Ketoacidosis is a medical emergency. If left untreated, it can lead to coma and death. If your pet is exhibiting signs of ketoacidosis, get to the veterinarian immediately.
Monitoring a Diabetic Pet At Home
Monitoring a diabetic pet requires consistency and vigilance. If you share your life with a diabetic pet, your veterinarian will partner with you to make sure that your pet’s blood glucose levels are carefully monitored.
Meanwhile, here are some tips for monitoring a diabetic pet at home:
- Make sure you’re feeding your pet a consistent amount and administering insulin twice daily, and always at the same times each day.
- Be constantly aware of your pet’s appetite, urine output, water consumption, and weight (weigh your pet every 2 weeks to monitor changes).
- Keep diabetic cats indoors at all times.
- Keep stress levels in your home low, as stress can affect blood sugar levels.
- Monitor glucose in your pet’s urine using urine test strips. If your pet’s insulin levels are properly regulated, there should be no glucose present in his urine.
- Watch for hypoglycemia! Hypoglycemia is low blood sugar, and it usually occurs from an overdose of insulin.

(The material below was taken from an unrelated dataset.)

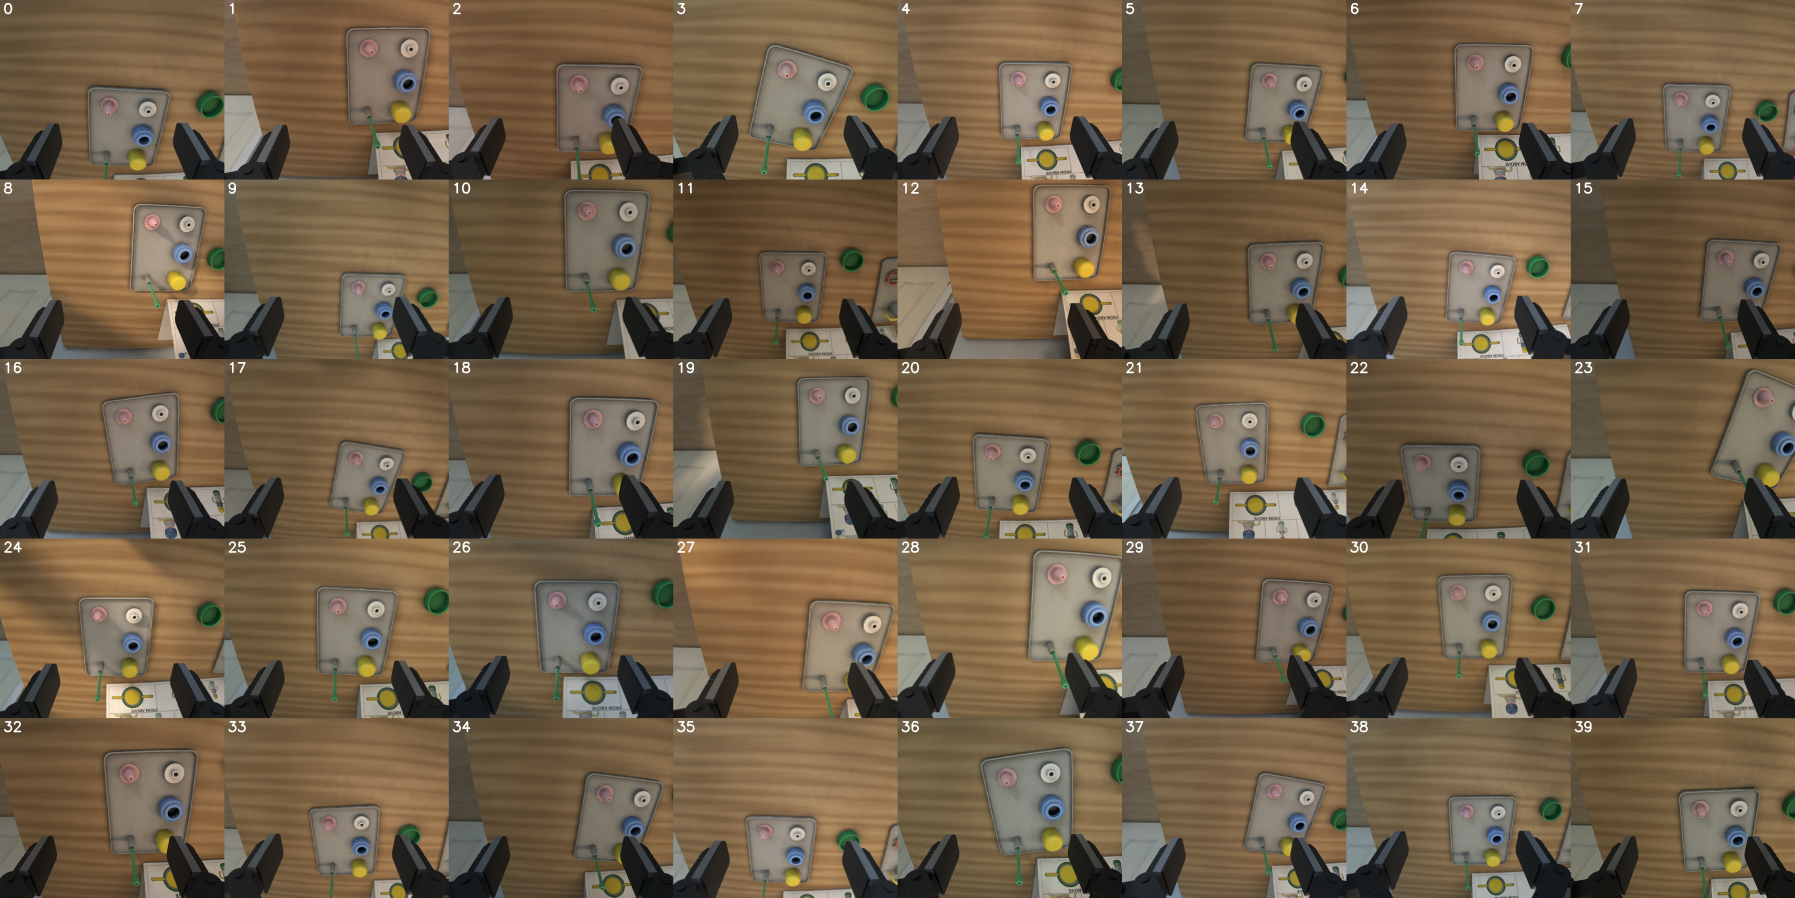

In diabetic pets, hypoglycemia can be life-threatening.
- Signs include weakness, lack of coordination, drooling, seizures, and coma. Keep corn syrup on hand to help correct hypoglycemia at home. You can rub it on your pet’s gums, or if your pet can swallow, slowly administer it by mouth with a syringe (but never attempt to give food or medication to a seizuring or unconscious pet). Then call your veterinarian immediately.
Living Successfully With Diabetes
Every diabetic pet is different. Some are easy to regulate with insulin, and some are more difficult. Regardless, every diabetic pet does best with a proper diet, consistent feeding and medication, and a low-stress lifestyle.
It’s important to note that some diabetic cats may actually lose the need for insulin months or years after their diagnosis (diabetes is rarely reversible in dogs, however). No one is sure exactly why this happens, but it can occur in some obese cats once their weight is brought under control.
However, if the diabetes does remain a life-long condition, keep in mind that a diabetic pet who is successfully managed with proper veterinary treatment and consistent home care can live a long, healthy and comfortable life.